Capítulo 4
Mientras subían a descansar después del té, Charlotte le dijo a Alana:
—Ven a mi habitación; necesito hablar contigo.
Ya dentro y con la puerta cerrada, agregó:
—¡Alana, estoy asustada! Tía Odele no ha permitido que el príncipe se despegue de mí en todo el día y temo que, en cualquier momento, su alteza me pedirá que me case con él… ¡Entonces estaré perdida!
Alana sabía que Charlotte no exageraba.
Recordaba la mirada disgustada de lady Odele la noche anterior, cuando ella y el príncipe regresaron al salón de baile desde el cuarto de los iconos. Sin duda esto despertó sus recelos, aunque lo viera bailar enseguida con otra joven.
Después de irse a la cama, Alana había permanecido despierta largo rato reflexionando sobre lo sucedido, pues no acertaba a comprenderlo.
Mientras veía con el príncipe los iconos, que le provocaron una reacción tan profunda, supo que él experimentaba las mismas emociones.
Había dicho espontáneamente lo que le vino a los labios cuando el príncipe le pidió que expresara sus sentimientos. No tuvo tiempo de pensar y se vio obligada a decir la verdad.
Era asombroso que su alteza tuviera en el castillo aquel rincón místico, pues ello no iba de acuerdo con su reputación de hombre mundano y amante de los placeres.
Jamás se había hablado de que existiera una faceta mística en su carácter, ni de que le interesara en forma alguna la religión.
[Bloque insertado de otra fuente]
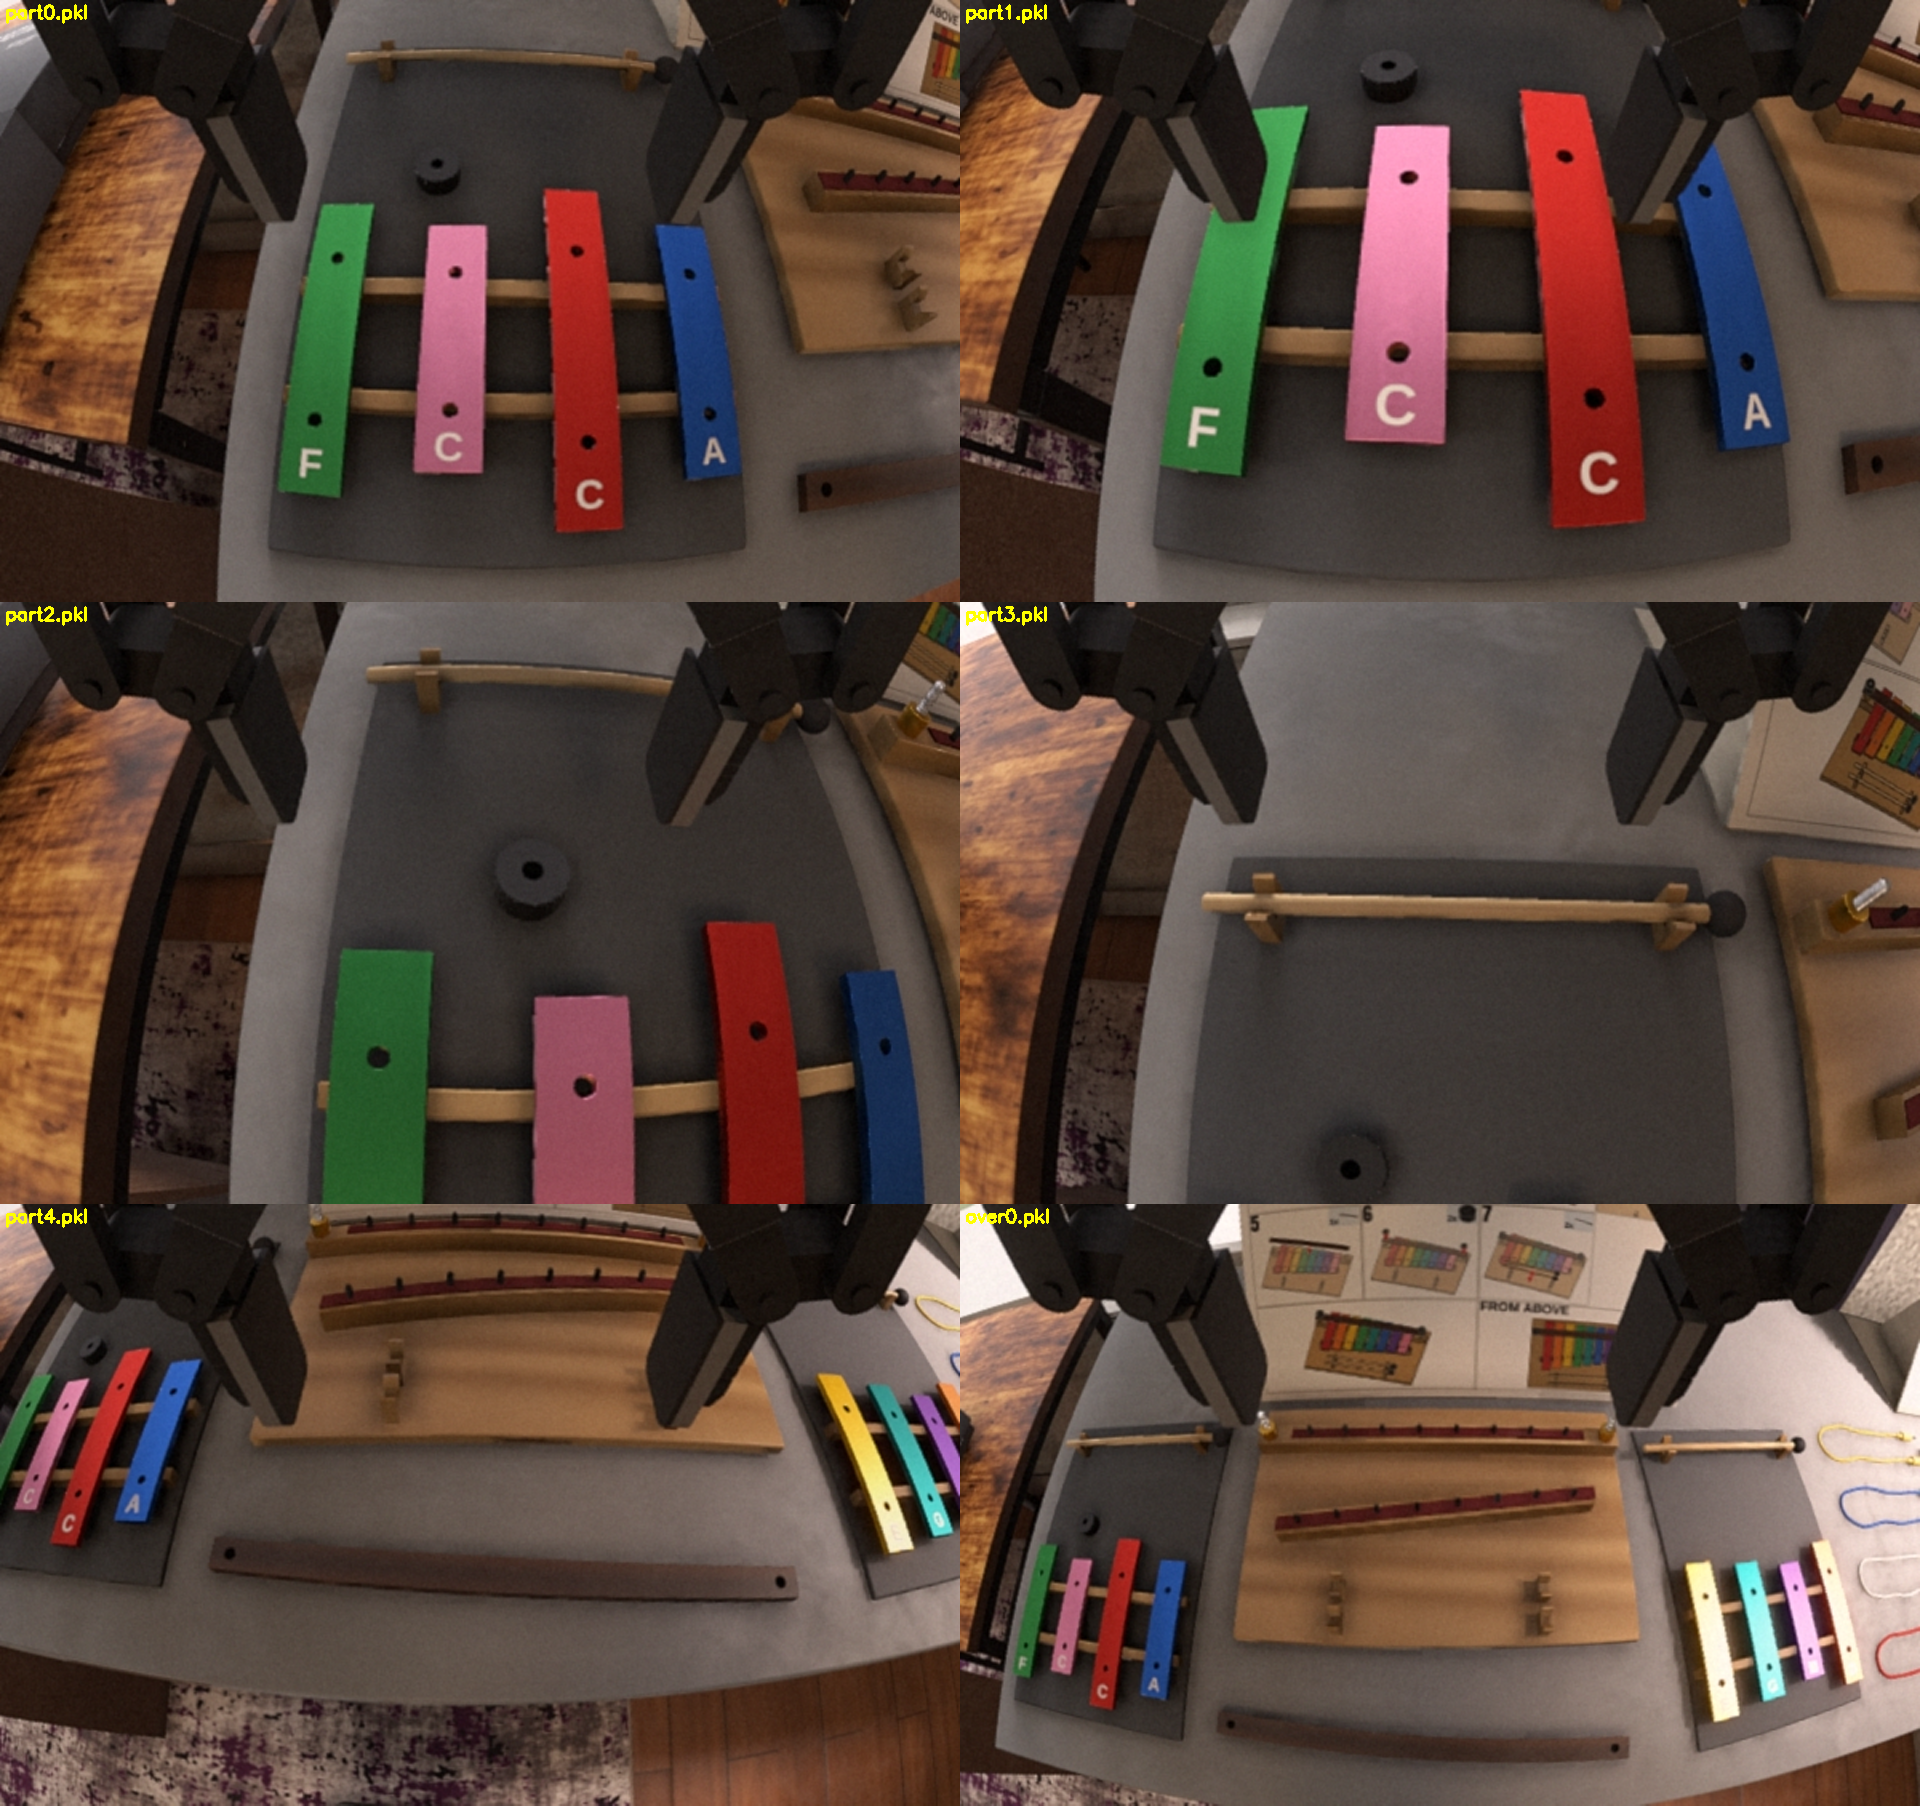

«No lo entiendo», se decía Alana.
Pero seguramente otras muchas mujeres pensaban lo mismo respecto al príncipe Iván porque éste, como la esfinge, era un enigma.
Sin embargo, más extraño era aún el hecho de que al día siguiente la hubiera eludido deliberadamente, pese a la experiencia que habían compartido al contemplar los iconos.
Por la mañana, cuando se reunieron todos, lady Odele ya tenía decidido lo que harían:
—Creo que les gustará visitar el antiguo priorato, uno de los atractivos de Charl.
Y volviéndose hacia Charlotte, añadió:
—Tú, querida, sin duda disfrutarás mucho si vas a caballo con el príncipe.
Él tenía la vista fija en Odele, que comentó sonriendo:
—Su alteza apreciará lo bien que cabalga Charlotte, y a ella le encantará ver al más reputado jinete de Europa en su famoso semental negro.
Mirando a Shane O’Derry continuó la exposición de su plan:
—Usted, Shane, conducirá a su prima en uno de los nuevos y veloces carruajes de su alteza. En cuanto a ti, Richard, te pido que seas mi acompañante.
Resultaba obvio que todo estaba preparado para que Charlotte fuese a solas con el príncipe.
Cuando salieron del castillo media hora más tarde, Alana pensó que Charlotte estaba tan atractiva con su bien cortado traje de montar, que lo natural era que despertase la admiración de cualquier hombre.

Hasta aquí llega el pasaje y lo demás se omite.